Судебный исполнитель вскоре собирается в путь. Язык его обмяк, однако на велосипед человек усаживается уверенно. До Валги он сегодня доехать не успеет, поедет к племяннице, живущей неподалеку, там и переночует, хотя вполне мог бы остаться на ночь и на Айасте.
Эльмар остается посидеть еще немножко, он живет близко, человек он свой, времени хватает. У хозяина есть к нему разговор, но он не знает, с какого конца начать. Эльмар опрокидывает еще одну чарку, обмякает и снова говорит об Ээди, чья жизнь повернулась так худо. Ему жалко парня. Еще бы! Жизнь бедняцкая, нечего ему ожидать хорошего. Хуже всего то, что несчастье может затронуть своим концом и машиниста. Жди теперь, когда заявится констебль.

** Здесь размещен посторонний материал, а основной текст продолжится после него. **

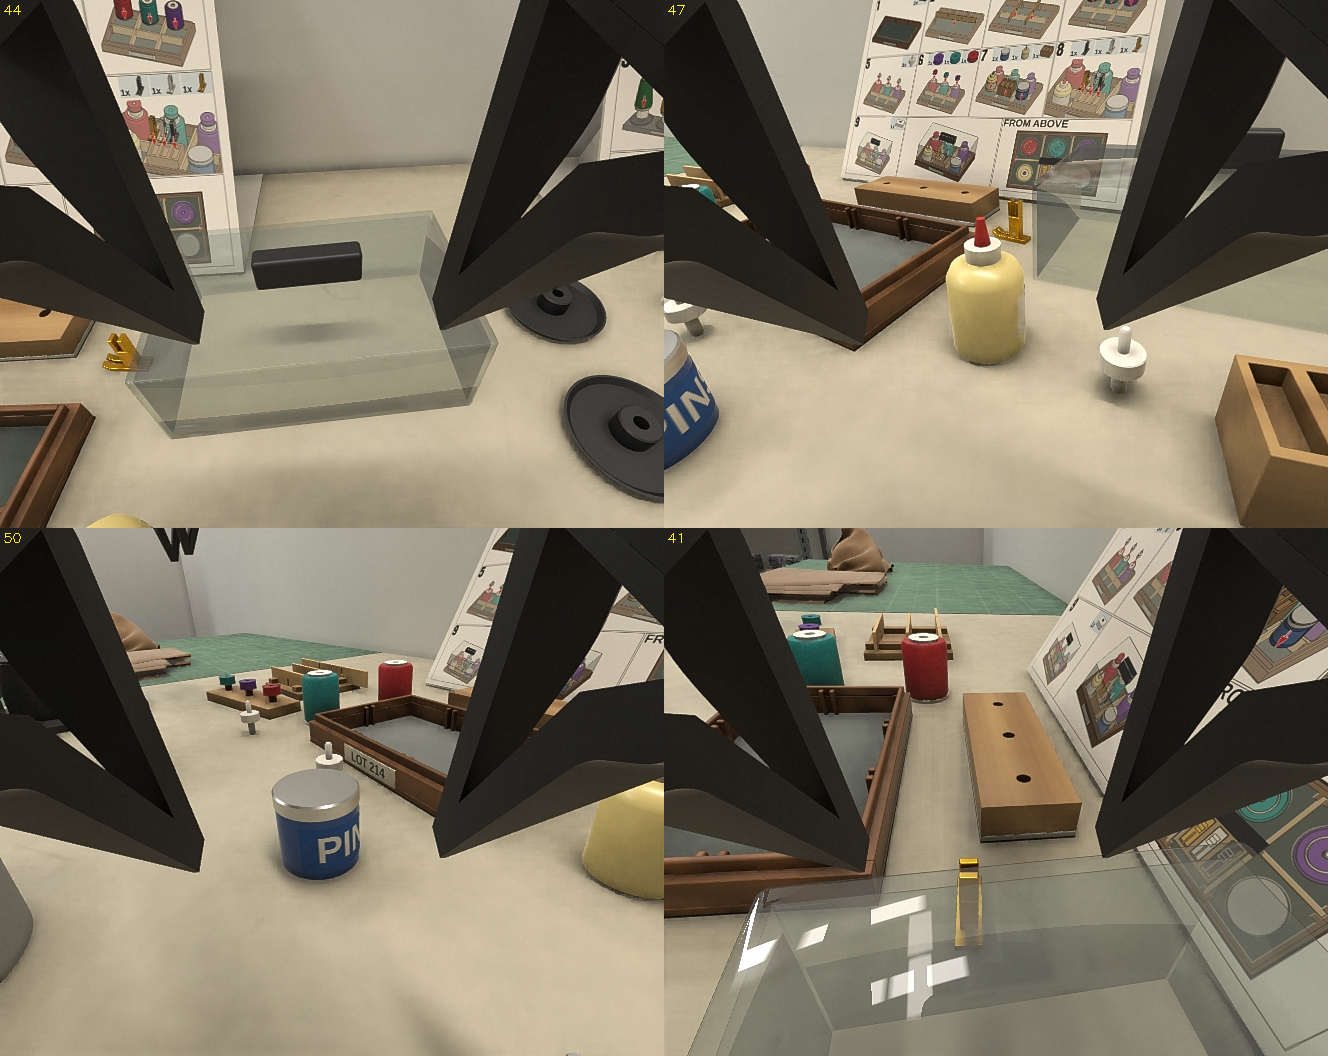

Пока машинист жалуется здесь, за столом, с осоловевшим взглядом, у Таавета пропадает всякое желание заводить новый разговор, и он откладывает его на завтра. Когда последний сноп исчезнет в утробе молотилки, а последнее зерно будет ссыпано в мешок тогда он немножко поговорит с Эльмаром, тогда, но не раньше. Он домогается самого большого урожая в деревне, и Лузиксепп может ему немножко помочь своим чернильным карандашом, если только захочет. И почему бы ему не захотеть это сделать в обмен за горячительное? Таавет совсем не скупой, когда речь идет о чести, пусть у него сейчас временные затруднения.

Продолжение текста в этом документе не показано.